Мы все время были на людях — в зале заседаний, в столовой, в винодельческом совхозе, куда нас повезли на дегустацию и шашлык, на озере Севан. Публичным местом была и гостиница, где поселили приезжих, и последовать примеру мадам Торр Эля, которой в этом городе предстояло жить, не могла. Но для моего бездействия это были скорее предлоги, чем причины. Затянувшуюся неуверенность в себе (героически, но очень постепенно мной изживаемую) усугубляло странное недомогание — слабость в сердце, тяжесть в ногах, ком в горле, — начавшееся еще в самолете и, возможно, связанное с непривычной высотой над уровнем моря: в Ереване это почти километр, а на Севане и все два.
Кстати, купаться в Севане было еще рано, но не показать нам главную жемчужину Армении хозяева не могли. На заплыв решились лишь несколько русских смельчаков, среди них Феликс. Иностранцы кутались в плащи и по-туристски наблюдали туземный аттракцион. Место было пустынное, переодевались тут же, за парой растянутых полотенец. Прыгая на одной ноге, чтобы другой попасть в плавки, Феликс произнес: «Ребята, впервые в жизни раздеваюсь так близко от француженки!» и под одобрительные смешки побежал к воде. Я чувствовал себя не в форме и в воду не полез, продолжая как ни в чем не бывало любезничать с Элей.
На посторонний взгляд у нас был роман, и ее репутация все равно страдала. Когда моя коллега П. очередной раз заговорила о туалетах мадам Торр, а я парировал, что больше всего ей пошла бы паранджа, она тут же перешла на Элю, которая так юна, прелестна и влюблена, а я — жестокий — не иду ее провожать! Я сказал, что хотел бы жить той красивой жизнью, которую она мне приписывает, но юную Элю, увы, ждет ревнивый муж. О состоянии своего здоровья я распространяться не стал, но про себя еще раз задумался, что же происходит, вернее, не происходит.

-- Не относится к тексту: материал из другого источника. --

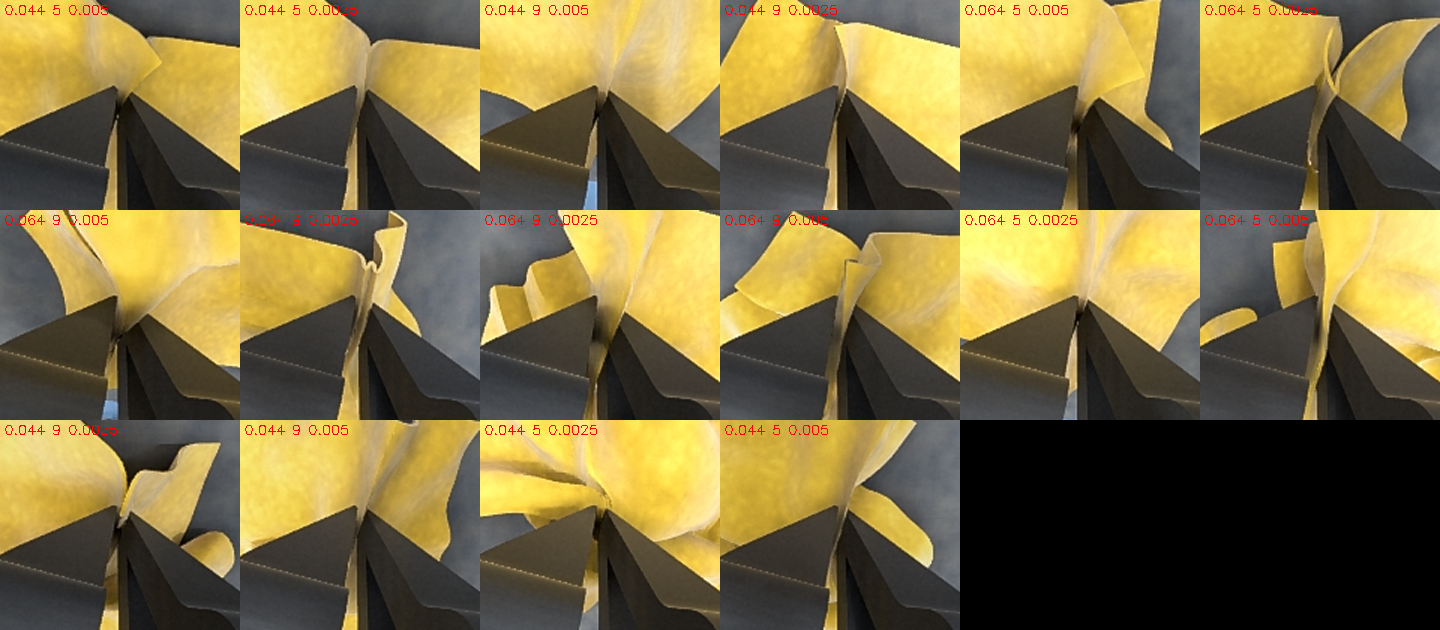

Следующий день был последний, и после ужина я немного проводил Элю и ее подружек. Светила луна. Дорога шла в гору, я почувствовал одышку, мы остановились, стали прощаться, и Эля, молча глядя мне в глаза, несколько раз провела рукой по своим полуоткрытым губам, опять блеснули ее зубы, но не только они, — я всмотрелся и увидел, что между пальцев, ныряя, как месяц среди облаков, несколько раз проплыл ключ от английского замка. Я не подал виду, мы еще некоторое время смотрели друг на друга, потом вежливо попрощались, и больше я ее никогда не видел.
В самолете у меня сильно болело сердце, и, приехав в Москву, я бросился к врачам. Оказалось, что сердце переутомлено хроническим тонзилитом — необходимо удалить гланды. Папа по знакомству устроил меня в больницу к самой Фельдман. Для детей это простая, чуть ли не амбулаторная операция, для взрослых же мучительная: заживление тянется долго, все это время надо лежать без движения, питаться минеральной водой, соками и подтаявшим мороженым, охлаждая горло и щадя кишечник и сфинктер. Во взрослой палате было еще несколько привилегированных пациентов, в том числе молодой, но уже известный пианист, говоривший с гомосексуальной интонацией избалованного ребенка. На мой вопрос, не злоупотребляет ли он слабительными таблетками, — ведь пища и так жидкая, он пропел: «А я ни ха-ачу туу-жицца!»